July 27, 2009
Obama: Cooperation with China Key to Avoid ‘Ravages’ of Climate Change
Rarely, if ever, are Yao Ming and Mencius quoted in the same speech. President Obama turned to both reknowned Chinese philosophers today to kick off the big U.S.-China summit in Washington.
As promised, energy and the environment take high priority—second only to fixing the global financial system. Mr. Obama put it in stark terms: “Will the need for energy breed competition and climate change, or will we build partnerships to produce clean power and to protect our planet?”
But was there anything of substance? Mr. Obama stressed the need for both countries to work together on clean energy and energy efficiency. They’ve already announced joint projects in both areas. He also urged the U.S. and China to work together to make sure the global climate talks in Copenhagen don’t collapse into farce.
But one phrase in particular will probably lead to some between-the-lines readings: “And the best way to foster the innovation that can increase our security and prosperity is to keep our markets open to new ideas, new exchanges, and new sources of energy,” Mr.

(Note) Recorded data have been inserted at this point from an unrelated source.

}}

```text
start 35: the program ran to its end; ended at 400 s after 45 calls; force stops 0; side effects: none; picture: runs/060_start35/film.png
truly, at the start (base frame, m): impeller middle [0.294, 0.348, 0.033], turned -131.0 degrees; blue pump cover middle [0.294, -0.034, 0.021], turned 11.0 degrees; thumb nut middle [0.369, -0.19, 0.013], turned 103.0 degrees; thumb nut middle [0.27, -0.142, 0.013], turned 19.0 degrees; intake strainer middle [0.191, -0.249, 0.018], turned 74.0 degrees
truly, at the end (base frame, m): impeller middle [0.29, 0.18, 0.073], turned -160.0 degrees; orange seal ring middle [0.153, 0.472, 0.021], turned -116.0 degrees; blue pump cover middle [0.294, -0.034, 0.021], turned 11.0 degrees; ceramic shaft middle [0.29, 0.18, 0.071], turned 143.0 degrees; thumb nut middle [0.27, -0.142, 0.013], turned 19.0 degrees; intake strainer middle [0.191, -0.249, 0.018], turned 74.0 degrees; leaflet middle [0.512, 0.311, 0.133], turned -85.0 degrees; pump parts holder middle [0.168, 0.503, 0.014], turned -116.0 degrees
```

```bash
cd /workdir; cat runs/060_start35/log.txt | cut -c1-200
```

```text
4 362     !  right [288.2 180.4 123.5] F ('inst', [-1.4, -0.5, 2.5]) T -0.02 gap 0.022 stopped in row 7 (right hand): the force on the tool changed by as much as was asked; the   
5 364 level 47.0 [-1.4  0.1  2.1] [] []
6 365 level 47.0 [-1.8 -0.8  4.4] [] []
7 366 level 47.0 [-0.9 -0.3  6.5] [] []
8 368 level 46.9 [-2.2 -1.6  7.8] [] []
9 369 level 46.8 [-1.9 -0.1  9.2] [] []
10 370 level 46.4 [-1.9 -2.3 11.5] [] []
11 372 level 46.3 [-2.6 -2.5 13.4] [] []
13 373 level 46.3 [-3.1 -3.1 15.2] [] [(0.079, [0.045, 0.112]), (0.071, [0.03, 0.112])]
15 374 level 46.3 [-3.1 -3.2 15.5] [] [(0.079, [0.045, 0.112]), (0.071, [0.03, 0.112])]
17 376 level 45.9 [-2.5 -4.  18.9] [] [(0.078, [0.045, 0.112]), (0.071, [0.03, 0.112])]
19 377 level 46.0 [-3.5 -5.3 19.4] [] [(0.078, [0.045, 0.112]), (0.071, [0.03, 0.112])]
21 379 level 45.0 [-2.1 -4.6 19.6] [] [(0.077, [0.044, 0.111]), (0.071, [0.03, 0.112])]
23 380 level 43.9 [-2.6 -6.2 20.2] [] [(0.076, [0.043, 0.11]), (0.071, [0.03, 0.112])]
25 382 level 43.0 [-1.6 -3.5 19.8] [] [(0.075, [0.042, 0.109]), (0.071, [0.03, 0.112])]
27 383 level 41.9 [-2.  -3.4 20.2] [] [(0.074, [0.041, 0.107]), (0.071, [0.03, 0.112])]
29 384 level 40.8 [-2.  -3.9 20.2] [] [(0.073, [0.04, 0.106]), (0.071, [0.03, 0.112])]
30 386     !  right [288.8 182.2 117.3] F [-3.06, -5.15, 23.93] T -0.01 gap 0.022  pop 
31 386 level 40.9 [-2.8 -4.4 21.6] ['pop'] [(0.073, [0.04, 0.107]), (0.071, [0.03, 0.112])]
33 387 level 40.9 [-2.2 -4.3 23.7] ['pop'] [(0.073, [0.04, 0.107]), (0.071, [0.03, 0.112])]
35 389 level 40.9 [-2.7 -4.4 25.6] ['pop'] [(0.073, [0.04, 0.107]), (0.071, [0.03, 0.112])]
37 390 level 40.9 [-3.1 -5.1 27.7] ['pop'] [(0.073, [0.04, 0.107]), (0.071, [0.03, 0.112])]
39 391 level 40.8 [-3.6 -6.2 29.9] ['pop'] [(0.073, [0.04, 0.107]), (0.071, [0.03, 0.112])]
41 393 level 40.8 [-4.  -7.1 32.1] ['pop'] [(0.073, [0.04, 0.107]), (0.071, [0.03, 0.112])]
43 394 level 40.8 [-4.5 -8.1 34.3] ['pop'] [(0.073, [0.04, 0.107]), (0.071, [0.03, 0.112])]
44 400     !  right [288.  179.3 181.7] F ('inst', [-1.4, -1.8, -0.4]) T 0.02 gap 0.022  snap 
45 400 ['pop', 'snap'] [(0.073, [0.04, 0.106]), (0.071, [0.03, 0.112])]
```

Obama said.
Is that a reference to the spat over “carbon tariffs” the House included in the Waxman-Markey bill, and which President Obama, the Senate, China, and pretty much the rest of the world are so worked up about?
Or is that a reference to the spat over how to share clean technology with developing nations without weakening intellectual-property provisions? Poor countries want lots of new technology, but the people that make that stuff worry they’ll be thrown under the bus in the name of the global climate fight.
By the way, Mencius has another gem that seems custom-crafted for the looming impasse at the Copenhagen climate talks: “Let men decide firmly what they will not do, and they will be free to do vigorously what they ought to do.”